Norwich has leadership role in efforts to stop bullying in schools
Norwich - The statewide reputation of the Greater Norwich Anti-Bullying Coalition will land the organization and three local high school students a leadership role in the state's effort to improve the social climate of schools.
Steven Hernandez, director of public policy and research for the Commission on Children, met with eight Norwich school and youth services officials Monday to discuss problems and proposed changes in the state's 12-year-old anti-bullying law.
The new emphasis, he said, will be to change the perception of the law from one that defines bullying and puts the onus on schools to apply the definition to a law that seeks to address student behaviors and improve the learning environment.
Participants in Monday's meeting had ready examples of how the law falls short of protecting students and instead scares school administrators into silence about actions they take in specific cases, citing student privacy.

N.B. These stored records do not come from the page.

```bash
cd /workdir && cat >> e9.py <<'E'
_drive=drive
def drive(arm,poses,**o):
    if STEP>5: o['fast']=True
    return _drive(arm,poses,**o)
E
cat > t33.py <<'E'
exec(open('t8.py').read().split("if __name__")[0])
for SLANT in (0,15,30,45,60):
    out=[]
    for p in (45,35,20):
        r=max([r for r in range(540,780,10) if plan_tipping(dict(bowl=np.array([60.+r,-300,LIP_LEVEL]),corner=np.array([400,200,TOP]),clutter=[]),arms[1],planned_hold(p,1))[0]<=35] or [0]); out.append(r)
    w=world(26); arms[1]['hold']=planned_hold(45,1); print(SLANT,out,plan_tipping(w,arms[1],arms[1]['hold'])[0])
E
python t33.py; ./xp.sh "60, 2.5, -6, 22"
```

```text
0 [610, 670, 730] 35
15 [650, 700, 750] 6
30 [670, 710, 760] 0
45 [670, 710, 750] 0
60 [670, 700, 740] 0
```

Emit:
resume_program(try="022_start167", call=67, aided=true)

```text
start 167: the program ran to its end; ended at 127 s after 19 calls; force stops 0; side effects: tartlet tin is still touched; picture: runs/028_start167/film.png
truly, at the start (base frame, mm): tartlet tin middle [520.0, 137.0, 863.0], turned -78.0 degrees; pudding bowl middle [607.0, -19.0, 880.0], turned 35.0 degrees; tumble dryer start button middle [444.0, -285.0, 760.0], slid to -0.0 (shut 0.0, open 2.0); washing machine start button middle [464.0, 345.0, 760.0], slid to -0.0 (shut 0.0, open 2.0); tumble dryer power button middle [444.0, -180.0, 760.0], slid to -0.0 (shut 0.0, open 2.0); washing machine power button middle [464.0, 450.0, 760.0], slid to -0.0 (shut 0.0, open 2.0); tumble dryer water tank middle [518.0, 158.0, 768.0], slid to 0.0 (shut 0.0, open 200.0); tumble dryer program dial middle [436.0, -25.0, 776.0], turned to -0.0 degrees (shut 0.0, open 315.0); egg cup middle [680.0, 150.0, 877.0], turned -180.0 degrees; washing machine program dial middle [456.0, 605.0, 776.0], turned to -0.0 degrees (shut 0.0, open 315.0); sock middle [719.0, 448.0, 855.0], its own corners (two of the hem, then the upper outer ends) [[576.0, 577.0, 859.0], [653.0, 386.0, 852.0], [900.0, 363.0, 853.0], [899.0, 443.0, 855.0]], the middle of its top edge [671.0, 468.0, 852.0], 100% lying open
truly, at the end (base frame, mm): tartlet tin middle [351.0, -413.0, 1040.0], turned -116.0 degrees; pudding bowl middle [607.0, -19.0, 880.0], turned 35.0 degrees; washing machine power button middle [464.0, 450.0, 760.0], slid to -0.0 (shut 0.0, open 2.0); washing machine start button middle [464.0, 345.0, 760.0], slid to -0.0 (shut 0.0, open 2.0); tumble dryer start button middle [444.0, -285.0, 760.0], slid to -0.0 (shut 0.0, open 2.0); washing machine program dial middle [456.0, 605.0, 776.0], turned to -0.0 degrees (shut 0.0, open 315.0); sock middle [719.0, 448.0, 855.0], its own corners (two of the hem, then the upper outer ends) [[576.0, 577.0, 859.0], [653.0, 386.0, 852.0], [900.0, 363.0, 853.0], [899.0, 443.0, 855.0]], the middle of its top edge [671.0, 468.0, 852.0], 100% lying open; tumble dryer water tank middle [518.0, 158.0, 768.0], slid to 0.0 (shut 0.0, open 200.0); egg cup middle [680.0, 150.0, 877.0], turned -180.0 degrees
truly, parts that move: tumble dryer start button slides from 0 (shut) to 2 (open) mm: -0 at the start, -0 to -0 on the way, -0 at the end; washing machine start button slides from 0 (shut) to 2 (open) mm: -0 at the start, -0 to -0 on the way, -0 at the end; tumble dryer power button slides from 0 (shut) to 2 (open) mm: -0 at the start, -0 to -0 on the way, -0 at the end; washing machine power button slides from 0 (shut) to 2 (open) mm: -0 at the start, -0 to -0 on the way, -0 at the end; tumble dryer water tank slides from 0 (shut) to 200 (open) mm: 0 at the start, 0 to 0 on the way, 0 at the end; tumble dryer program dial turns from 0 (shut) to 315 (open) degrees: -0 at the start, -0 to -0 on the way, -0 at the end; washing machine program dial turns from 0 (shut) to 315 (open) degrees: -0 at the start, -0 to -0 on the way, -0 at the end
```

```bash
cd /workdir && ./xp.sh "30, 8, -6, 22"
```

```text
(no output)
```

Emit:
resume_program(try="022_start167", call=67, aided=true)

As legislators consider new changes to the law - possibly influenced by Friday's fatal stabbing of a 16-year-old girl allegedly by a classmate in a Milford high school - the Commission on Children is launching a pilot program to train 30 high-school ambassadors to help improve the social climate in their schools.
The commission has partnered with the Norwich Bully Busters, the Yale Center for Emotional Intelligence and pop star Lady Gaga's anti-bullying Born this Way Foundation to start the ambassador program.
The 30 students - including one each from Norwich Free Academy, Norwich Regional Technical High School and NFA's Sachem transitional program - will come together for the first time June 14 at a gathering at Kelly Middle School. The students, to be selected from different ethnic, economic and geographical backgrounds, will be encouraged to communicate during the summer and to start their ambassadorships in fall.
Next April, the state will host a gala event for the group with a special guest appearance planned by Lady Gaga, Hernandez said.
"I'm here because Norwich is a good partner," Hernandez told representatives from Norwich schools, the Bully Busters program and Norwich Youth and Family Services. "We want to amplify what you're doing."
Lisa Allen, a social worker at Uncas Elementary School in Norwich said she tries to bring a similar concept to her younger students by creating a friendship ambassador program. Participating students wear lanyards that identify them as students who can help new students or students with problems get information or help.
Allen said she would like to see assertiveness training brought into the mix for students as young as kindergarten to teach them how to get along with others and how to recognize when their own behavior is causing a problem.
But Hernandez said the biggest complaint he gets from school officials is that the bullying law is one more unfunded mandate that requires reams of paperwork, mandatory reporting and assessments that consume staff time and limited resources.
That's another reason he gravitated toward the Bully Busters and program founder and coordinator Debbie Kievits. The program runs on a minimal budget, relies on donations and "micro-grants" and the dedication and energy of its leaders and students, Hernandez said.
He uses the program as an example of ways to promote positive social behavior at very low cost.